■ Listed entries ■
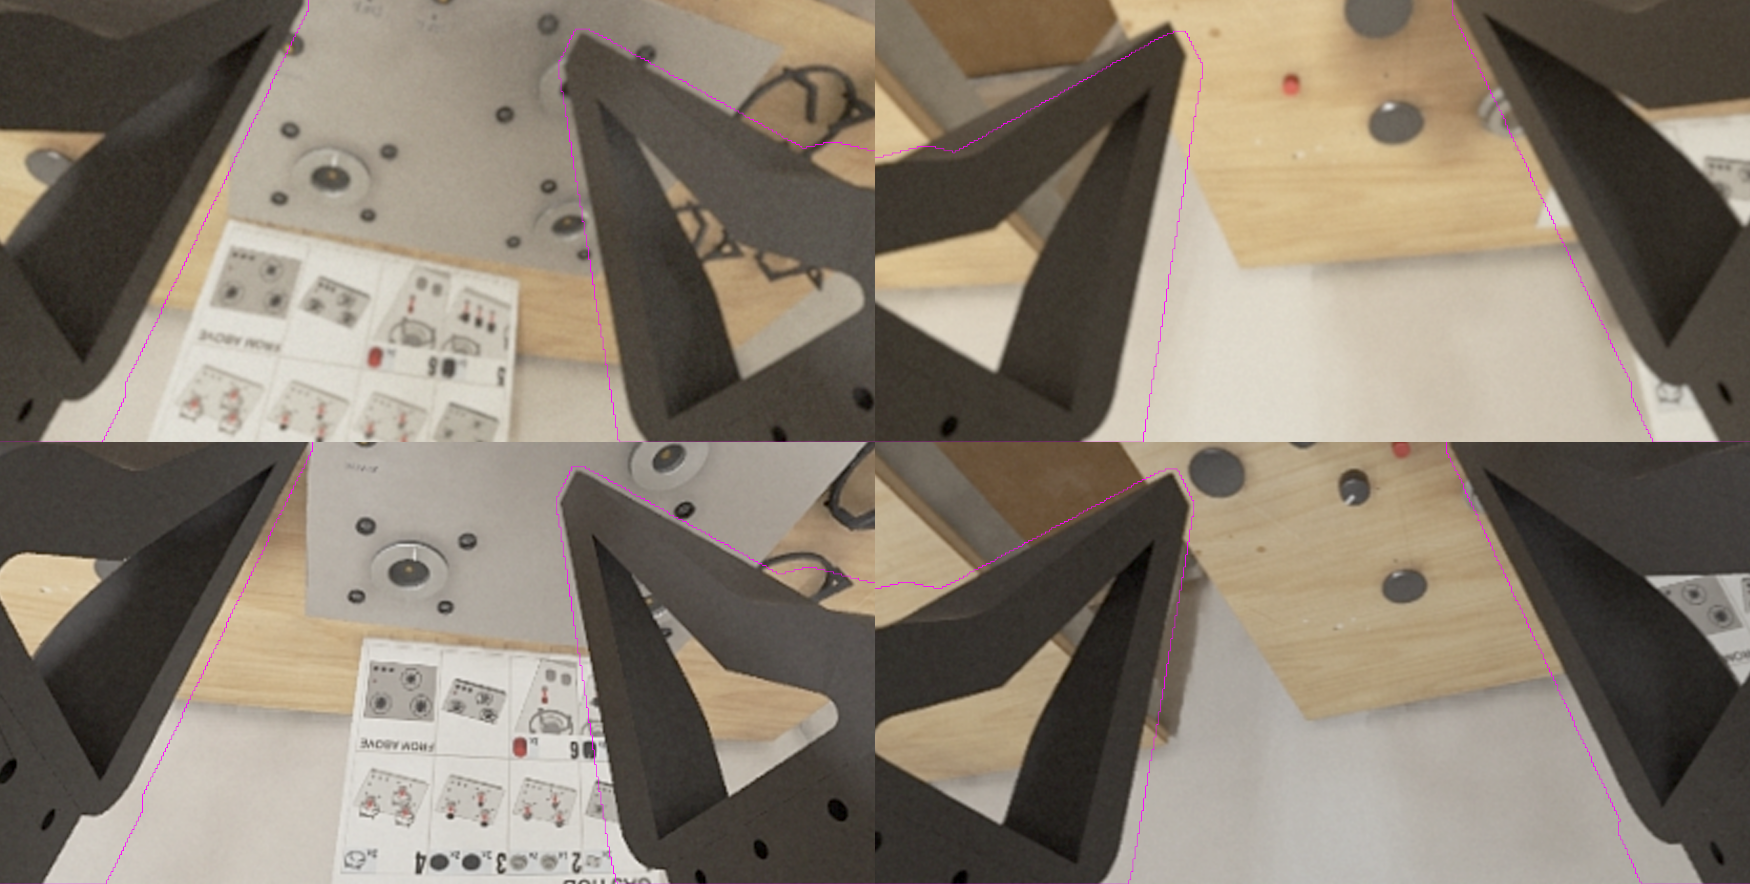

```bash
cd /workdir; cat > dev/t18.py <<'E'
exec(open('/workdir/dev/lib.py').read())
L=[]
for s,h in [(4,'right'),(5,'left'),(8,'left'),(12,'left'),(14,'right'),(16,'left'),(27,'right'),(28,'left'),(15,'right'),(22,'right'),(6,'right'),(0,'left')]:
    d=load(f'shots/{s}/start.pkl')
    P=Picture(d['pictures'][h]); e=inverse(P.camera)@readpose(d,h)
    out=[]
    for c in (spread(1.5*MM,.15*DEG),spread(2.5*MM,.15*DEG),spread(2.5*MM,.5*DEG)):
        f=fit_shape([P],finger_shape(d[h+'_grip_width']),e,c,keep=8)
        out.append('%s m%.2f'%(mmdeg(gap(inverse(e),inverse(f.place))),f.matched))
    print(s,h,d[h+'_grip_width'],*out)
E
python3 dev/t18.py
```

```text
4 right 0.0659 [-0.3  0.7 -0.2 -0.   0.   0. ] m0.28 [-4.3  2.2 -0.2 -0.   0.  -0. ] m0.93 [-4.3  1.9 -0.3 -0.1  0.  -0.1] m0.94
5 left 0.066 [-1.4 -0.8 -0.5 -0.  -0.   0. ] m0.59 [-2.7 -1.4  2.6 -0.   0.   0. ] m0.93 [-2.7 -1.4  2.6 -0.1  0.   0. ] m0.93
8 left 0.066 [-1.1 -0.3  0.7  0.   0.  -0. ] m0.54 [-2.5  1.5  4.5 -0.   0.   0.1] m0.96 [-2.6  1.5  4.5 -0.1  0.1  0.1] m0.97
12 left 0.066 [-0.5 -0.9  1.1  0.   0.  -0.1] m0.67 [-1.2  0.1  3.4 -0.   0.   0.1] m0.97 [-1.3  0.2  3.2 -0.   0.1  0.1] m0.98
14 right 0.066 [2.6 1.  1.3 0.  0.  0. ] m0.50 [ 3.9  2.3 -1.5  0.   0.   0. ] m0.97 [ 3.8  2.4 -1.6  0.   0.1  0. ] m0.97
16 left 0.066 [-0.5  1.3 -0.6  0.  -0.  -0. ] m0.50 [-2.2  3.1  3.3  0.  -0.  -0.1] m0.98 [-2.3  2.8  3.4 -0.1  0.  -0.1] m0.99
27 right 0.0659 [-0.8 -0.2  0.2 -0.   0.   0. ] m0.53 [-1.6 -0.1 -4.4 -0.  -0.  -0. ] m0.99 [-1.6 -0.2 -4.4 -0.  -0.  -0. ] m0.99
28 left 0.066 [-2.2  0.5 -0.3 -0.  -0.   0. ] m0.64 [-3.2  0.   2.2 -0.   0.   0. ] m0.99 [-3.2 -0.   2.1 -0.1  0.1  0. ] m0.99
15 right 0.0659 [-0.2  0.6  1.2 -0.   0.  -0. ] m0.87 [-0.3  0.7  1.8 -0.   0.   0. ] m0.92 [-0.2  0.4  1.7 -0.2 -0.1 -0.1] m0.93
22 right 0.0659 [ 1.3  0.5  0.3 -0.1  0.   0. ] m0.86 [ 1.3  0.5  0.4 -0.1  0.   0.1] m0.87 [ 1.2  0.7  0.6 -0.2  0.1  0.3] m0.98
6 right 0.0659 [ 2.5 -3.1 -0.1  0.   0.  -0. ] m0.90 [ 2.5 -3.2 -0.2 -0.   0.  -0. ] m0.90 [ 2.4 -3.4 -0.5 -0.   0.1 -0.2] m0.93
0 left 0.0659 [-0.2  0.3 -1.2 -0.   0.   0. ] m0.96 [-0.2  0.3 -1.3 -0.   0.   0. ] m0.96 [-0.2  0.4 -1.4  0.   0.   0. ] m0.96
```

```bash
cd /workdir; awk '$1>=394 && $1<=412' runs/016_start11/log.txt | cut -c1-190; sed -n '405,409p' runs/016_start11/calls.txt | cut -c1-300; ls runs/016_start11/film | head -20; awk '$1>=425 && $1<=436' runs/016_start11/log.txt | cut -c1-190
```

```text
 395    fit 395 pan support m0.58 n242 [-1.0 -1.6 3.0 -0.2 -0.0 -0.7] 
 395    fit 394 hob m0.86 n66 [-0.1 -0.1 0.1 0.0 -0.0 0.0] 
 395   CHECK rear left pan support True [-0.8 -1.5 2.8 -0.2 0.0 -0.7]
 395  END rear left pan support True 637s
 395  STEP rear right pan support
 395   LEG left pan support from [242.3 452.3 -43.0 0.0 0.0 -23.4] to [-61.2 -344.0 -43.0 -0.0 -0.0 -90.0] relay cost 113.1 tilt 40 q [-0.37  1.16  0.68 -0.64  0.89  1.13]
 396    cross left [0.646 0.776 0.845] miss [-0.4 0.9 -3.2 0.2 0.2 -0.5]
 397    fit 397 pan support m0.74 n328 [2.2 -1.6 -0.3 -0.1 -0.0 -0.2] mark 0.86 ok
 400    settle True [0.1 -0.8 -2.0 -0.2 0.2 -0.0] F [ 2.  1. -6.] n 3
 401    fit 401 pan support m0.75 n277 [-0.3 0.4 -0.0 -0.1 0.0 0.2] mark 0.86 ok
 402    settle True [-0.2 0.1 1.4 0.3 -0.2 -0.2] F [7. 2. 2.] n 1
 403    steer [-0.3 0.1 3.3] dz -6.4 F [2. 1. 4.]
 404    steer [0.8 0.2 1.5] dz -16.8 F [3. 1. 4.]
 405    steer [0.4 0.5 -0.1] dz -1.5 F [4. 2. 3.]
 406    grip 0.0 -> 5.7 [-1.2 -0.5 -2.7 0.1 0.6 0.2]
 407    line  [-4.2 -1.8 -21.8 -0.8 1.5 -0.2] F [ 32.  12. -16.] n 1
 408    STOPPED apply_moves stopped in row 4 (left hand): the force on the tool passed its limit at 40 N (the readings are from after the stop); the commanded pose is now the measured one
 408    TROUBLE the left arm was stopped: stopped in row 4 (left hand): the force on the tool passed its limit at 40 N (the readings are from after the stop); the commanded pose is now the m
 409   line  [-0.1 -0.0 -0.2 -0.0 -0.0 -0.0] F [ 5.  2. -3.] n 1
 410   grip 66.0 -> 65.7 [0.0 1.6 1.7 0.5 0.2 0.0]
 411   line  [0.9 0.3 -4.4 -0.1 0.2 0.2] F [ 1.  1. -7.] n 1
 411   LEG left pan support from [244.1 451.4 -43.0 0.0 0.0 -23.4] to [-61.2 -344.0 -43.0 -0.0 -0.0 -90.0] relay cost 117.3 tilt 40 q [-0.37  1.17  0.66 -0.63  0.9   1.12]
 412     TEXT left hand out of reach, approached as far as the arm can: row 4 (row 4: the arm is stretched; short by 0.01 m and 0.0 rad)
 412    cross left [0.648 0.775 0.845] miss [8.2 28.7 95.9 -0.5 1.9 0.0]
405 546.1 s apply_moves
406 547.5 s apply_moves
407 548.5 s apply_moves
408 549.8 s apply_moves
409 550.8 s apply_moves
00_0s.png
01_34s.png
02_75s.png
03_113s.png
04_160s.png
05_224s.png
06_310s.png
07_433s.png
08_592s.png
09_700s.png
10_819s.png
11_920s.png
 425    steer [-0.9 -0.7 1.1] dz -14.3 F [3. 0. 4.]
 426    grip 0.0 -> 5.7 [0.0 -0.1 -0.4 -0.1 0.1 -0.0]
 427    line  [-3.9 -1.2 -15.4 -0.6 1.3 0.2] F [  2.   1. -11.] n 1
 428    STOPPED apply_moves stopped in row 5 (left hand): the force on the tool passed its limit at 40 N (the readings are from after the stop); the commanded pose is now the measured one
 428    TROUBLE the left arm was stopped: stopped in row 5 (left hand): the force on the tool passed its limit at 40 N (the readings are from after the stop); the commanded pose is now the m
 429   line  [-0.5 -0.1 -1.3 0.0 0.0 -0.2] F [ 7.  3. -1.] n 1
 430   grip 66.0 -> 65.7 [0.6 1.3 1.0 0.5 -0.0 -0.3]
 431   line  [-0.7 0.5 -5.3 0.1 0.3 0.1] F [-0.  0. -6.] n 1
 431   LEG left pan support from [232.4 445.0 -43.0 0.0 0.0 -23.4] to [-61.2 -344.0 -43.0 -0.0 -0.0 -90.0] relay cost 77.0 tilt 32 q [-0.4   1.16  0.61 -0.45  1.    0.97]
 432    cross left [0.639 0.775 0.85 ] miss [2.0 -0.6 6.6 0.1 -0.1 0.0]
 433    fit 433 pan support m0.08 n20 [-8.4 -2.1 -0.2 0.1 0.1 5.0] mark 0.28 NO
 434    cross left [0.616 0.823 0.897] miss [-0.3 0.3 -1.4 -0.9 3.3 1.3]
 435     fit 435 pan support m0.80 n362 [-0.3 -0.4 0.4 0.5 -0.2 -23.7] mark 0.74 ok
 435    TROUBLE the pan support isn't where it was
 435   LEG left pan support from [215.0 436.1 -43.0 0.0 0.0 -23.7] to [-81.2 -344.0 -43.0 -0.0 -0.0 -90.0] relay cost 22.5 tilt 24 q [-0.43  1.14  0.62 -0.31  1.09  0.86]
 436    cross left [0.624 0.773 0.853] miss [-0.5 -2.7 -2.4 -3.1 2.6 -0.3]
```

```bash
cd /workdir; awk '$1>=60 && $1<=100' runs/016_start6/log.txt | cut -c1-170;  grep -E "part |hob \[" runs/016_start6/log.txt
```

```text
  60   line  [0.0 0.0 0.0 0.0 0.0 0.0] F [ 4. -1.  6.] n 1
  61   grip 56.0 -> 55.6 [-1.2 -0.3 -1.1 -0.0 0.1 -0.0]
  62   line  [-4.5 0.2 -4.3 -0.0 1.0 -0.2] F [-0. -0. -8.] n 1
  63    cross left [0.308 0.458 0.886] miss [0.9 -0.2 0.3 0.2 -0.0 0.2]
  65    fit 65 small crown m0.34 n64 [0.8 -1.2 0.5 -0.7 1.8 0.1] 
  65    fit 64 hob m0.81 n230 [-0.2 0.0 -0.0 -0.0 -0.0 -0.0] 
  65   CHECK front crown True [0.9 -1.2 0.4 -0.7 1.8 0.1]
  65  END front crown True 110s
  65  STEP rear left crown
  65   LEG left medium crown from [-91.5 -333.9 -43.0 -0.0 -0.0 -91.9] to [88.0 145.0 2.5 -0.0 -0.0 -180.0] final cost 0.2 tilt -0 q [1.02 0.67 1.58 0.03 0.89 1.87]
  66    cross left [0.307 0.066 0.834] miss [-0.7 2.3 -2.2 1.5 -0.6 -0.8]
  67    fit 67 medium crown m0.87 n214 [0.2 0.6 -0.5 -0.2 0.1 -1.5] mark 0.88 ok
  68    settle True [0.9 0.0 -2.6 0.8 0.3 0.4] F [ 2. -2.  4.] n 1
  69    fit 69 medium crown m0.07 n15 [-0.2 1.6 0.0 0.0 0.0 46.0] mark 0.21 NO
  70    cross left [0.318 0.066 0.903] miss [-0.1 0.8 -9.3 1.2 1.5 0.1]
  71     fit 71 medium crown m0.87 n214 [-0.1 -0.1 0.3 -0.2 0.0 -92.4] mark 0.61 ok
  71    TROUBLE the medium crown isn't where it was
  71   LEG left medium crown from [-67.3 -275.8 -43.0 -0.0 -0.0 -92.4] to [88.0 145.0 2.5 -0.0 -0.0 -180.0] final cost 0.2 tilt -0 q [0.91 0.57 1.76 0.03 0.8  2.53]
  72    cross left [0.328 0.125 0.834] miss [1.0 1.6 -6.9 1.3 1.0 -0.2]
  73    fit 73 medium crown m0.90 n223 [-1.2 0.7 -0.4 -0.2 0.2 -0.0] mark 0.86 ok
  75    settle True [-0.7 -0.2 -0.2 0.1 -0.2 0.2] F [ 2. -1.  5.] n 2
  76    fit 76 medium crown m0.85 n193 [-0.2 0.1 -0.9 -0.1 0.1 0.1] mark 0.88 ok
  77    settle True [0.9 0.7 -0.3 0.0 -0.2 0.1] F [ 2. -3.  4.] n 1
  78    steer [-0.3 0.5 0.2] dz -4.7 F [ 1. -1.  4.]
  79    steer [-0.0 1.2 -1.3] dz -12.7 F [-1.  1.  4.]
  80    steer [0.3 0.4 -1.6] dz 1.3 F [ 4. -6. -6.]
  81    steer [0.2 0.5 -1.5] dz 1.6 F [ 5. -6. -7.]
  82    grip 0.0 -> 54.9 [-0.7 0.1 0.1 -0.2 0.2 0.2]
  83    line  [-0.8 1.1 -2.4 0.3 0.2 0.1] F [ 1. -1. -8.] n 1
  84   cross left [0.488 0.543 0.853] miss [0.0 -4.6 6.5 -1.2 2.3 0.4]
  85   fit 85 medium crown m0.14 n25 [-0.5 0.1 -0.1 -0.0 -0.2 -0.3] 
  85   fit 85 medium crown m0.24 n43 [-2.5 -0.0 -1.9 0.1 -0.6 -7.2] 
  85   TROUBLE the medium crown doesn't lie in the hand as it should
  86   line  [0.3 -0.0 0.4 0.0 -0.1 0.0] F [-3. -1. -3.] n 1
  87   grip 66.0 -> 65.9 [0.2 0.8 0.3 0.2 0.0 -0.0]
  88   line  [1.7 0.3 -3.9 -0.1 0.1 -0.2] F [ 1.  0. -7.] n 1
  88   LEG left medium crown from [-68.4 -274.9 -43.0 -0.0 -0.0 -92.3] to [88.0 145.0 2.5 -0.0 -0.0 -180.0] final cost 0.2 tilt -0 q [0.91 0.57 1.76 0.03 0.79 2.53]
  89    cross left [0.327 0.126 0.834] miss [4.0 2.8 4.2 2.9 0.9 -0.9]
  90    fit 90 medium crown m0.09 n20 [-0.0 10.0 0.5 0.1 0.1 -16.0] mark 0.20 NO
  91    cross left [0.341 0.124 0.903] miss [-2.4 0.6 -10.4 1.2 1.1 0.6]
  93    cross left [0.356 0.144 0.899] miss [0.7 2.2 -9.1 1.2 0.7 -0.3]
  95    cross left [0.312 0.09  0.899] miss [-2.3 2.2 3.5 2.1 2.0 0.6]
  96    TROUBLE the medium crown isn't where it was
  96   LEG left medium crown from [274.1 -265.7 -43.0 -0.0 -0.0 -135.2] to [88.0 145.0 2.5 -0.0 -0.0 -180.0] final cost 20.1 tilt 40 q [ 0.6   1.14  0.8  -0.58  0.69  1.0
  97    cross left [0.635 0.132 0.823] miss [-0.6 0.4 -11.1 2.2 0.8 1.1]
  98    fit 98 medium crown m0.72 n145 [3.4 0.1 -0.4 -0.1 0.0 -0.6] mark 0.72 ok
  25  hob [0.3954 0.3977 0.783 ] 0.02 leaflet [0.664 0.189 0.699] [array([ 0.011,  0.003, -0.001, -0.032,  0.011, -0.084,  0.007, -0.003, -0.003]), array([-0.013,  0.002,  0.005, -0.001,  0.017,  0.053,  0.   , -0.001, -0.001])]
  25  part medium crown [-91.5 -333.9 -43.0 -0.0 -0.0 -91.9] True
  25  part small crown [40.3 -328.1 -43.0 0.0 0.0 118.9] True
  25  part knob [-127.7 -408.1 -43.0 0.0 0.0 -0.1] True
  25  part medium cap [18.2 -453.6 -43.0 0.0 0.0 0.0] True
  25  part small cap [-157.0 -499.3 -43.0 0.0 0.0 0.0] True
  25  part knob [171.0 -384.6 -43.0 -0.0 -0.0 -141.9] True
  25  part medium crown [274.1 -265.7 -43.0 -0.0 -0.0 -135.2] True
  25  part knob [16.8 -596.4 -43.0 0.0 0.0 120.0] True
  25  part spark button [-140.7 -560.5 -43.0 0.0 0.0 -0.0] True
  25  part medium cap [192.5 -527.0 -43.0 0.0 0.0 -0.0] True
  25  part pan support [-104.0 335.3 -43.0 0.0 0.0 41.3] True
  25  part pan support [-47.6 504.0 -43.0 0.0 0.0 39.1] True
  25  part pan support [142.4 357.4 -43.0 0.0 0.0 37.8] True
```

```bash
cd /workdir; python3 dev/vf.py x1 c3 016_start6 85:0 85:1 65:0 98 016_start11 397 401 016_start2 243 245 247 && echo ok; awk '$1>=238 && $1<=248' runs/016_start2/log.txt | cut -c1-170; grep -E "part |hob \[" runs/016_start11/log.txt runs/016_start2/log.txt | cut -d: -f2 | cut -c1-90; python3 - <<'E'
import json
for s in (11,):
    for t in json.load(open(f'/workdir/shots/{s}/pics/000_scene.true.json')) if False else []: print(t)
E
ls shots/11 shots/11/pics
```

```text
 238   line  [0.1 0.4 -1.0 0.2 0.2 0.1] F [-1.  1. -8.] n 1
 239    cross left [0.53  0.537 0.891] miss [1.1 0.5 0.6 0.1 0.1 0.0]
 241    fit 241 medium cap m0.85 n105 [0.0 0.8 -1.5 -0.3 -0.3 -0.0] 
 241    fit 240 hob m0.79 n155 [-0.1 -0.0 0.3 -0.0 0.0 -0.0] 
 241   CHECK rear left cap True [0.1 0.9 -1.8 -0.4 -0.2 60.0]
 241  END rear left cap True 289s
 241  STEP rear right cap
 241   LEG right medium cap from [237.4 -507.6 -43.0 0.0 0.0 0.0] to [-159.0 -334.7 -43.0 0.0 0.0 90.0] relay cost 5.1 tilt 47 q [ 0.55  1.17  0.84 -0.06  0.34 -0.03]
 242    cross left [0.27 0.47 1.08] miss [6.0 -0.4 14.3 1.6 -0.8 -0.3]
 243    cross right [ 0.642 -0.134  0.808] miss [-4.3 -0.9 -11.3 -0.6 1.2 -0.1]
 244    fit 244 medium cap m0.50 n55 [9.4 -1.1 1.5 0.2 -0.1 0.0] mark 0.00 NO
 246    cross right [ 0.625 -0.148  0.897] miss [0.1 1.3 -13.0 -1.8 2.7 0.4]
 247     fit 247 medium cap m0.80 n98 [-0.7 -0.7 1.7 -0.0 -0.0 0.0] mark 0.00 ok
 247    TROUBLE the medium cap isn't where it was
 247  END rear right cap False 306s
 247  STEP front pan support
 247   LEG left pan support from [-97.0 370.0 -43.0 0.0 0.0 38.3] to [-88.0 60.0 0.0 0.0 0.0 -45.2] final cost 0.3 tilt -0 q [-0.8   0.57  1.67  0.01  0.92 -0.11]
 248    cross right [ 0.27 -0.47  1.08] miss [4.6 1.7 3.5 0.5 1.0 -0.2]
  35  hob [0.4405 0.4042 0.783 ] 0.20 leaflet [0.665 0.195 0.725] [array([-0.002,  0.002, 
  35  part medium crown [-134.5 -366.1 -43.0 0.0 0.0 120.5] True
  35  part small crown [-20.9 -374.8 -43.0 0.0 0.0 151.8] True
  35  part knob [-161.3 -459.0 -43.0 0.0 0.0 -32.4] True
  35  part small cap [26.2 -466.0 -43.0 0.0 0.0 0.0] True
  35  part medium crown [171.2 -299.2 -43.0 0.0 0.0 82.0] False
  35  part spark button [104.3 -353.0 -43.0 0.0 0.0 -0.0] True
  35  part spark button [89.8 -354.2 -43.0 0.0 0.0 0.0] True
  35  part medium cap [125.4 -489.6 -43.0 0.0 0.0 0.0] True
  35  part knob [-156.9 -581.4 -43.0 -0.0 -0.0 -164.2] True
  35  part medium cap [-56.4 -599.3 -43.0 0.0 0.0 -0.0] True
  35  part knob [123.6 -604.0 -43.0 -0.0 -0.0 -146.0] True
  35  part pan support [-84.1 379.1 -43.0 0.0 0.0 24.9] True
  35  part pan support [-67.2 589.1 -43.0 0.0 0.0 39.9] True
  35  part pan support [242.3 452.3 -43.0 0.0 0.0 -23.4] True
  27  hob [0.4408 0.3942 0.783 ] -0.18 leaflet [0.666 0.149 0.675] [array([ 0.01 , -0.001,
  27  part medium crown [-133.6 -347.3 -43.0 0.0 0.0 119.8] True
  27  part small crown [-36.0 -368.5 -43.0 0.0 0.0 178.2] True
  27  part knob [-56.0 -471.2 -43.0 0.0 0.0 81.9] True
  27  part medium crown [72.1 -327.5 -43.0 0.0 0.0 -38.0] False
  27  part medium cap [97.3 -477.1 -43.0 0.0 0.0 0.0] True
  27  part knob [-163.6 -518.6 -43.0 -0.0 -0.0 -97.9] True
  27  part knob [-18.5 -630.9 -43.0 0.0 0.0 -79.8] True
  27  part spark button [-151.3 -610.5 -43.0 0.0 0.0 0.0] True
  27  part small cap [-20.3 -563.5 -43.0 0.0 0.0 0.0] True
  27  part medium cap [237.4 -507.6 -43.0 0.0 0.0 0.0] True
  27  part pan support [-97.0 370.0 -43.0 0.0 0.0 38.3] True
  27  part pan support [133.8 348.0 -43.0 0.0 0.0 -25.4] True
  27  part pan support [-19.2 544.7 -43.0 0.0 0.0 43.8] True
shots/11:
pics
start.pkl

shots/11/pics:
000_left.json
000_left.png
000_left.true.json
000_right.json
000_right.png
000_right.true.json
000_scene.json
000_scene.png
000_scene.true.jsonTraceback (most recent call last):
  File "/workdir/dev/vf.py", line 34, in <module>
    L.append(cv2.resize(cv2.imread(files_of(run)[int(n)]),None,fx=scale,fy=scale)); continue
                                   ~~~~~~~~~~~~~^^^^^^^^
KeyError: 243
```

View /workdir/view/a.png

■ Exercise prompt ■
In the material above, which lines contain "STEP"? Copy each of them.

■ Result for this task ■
 395  STEP rear right pan support
  65  STEP rear left crown
 241  STEP rear right cap
 247  STEP front pan support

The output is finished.